Trust Me
At the end of week‑long training on how to facilitate leadership development programs using high and low ropes courses, the instructor told us we were headed to the ‘pamper pole.’ “Perfect!” I said to myself…”I sure could use some pampering right now…”
Imagine my surprise when we arrived at the pamper pole and I discovered the pamper pole was a 60’ telephone pole that I was to climb to the top of using stubby 3” foothold and not some fantastic swing where I would be cradled and pampered! Not being one to shy away from a challenge, even if I’m exhausted and recognize that I need a break, I climbed the pole and my legs began to tremble with fear and exhaustion.
As I climbed, I knew that I would need to stand on top of the pole – a surface that was less an than 8” across – and then jump off and try to catch a trapeze that was swinging ~5’ away from the pole. With each subsequent step up the pole, I questioned whether I would have the courage to jump, whether my climbing rope would hold if I missed the trapeze, and whether my belay partners would have the strength to hold me if I fell.
When I got to the top, I stood on shaking legs, which in turn caused the telephone pole to shake and sway. I experienced many moments of desperately needing diapers to contain the fear manifesting itself physically (hence, where the name ‘pamper pole’ comes from), and then I heard my most courageous inner‑voice telling me that everything I had done over the week had prepared me for this so just I should just JUMP! And then I could hear the cheers from the friends I had made over the past week encouraging me and telling me I would be okay on the other side. And so I jumped, and I caught the trapeze, and then I was belayed down from the trapeze by my friends who kept me safe.
Trust – it’s our belief that the people we work with and our organization is reliable, consistent, and effective. In times of change, our ability to trust is impacted by many things – how much trust we felt before things changed and our proximity to information and decision makers. Both of these versions of trust are somewhat “external” to us in that they depend on us trusting other people. And there is another type of trust that is powerful in times of change – our trust in ourselves.

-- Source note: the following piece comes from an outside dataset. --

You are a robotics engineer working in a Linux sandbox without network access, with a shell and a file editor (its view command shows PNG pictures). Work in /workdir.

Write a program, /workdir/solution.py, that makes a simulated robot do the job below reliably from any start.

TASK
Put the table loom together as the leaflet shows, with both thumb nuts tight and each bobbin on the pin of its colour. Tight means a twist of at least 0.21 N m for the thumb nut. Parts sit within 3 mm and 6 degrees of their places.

The trust we felt coming into the changes we’re experiencing have a huge impact on whether we feel like “we are in this together” or whether we feel like “we are alone.” Teams with strong culture and a high degree of trust are much more likely to “hold each other” and the work of their team together through change. People with strong relationships are likely to feel connected to one another through the change and reach out to offer and ask for support.
Trust is a “hope in the unseen” and so our proximity to information and people with decision making power greatly impacts how much we are able to trust in times of change and uncertainty. “I know and trust XYZ person, and know that s/he is at the table making decisions on behalf of me and our team” is very different than “I don’t know who is making decisions,” “I know who is making the decisions but I don’t have a relationship with them and therefore don’t know if I can trust them,” or “I know who is making the decisions and I don’t trust them.”
Our relationships matter, and proximity to people making decisions and the information that is informing those decisions also matters. Margaret Wheatley writes that “The role of information is revealed in the word itself: in‑formation…For a system to remain alive, information must be continually shared. Information is necessary for new order, an order not imposed, but order self‑organized…Intelligence emerges when a certain level of organization is reached which enables the system to process information. The greater the ability to process information, the greater level of intelligence. We begin to see that organizational intelligence is not something that resides in a few experts, specialists, or leaders. Instead, it is a system‑wide capacity directly related to how open the organization is to new and disconfirming information, and how effectively that information can be interpreted by anyone in the organization.” And this is where proximity to information matters – those of us closest to information feel a part of the formation of what lies ahead; those of us who don’t feel informed may feel removed from what is forming.
And so what do we do to feel trust during times of change and uncertainty?
- Rely on relationships with people who can help support us (and who we can help support) – whether those are inside or outside of the organization in which you work. These relationships and the perspectives and experiences of others help remind us that we’re not alone, and that others have or are experiencing similar emotions and reactions.
- Gather and share information – take off the information chastity belt and ask questions, seek multiple perspectives, and test the assumptions we are making with information that can confirm or dispel the stories we create and pass along. Share information, perspectives, and opinions with others so that information can be included in the formation of what lies ahead.
- Trust yourself – remind yourself of times when you have experienced (and survived) a significant change and reassure yourself that everything you have done until now has prepared for what lies ahead; really examine the reality behind any negative “self‑talk” that is undermining your ability to trust in your own capabilities; and name and examine what you are afraid of, angry about, and sad because of so you can get clear on what you personally need right now. And then give yourself permission to take care of yourself.
How do you feel trust during times of change and uncertainty?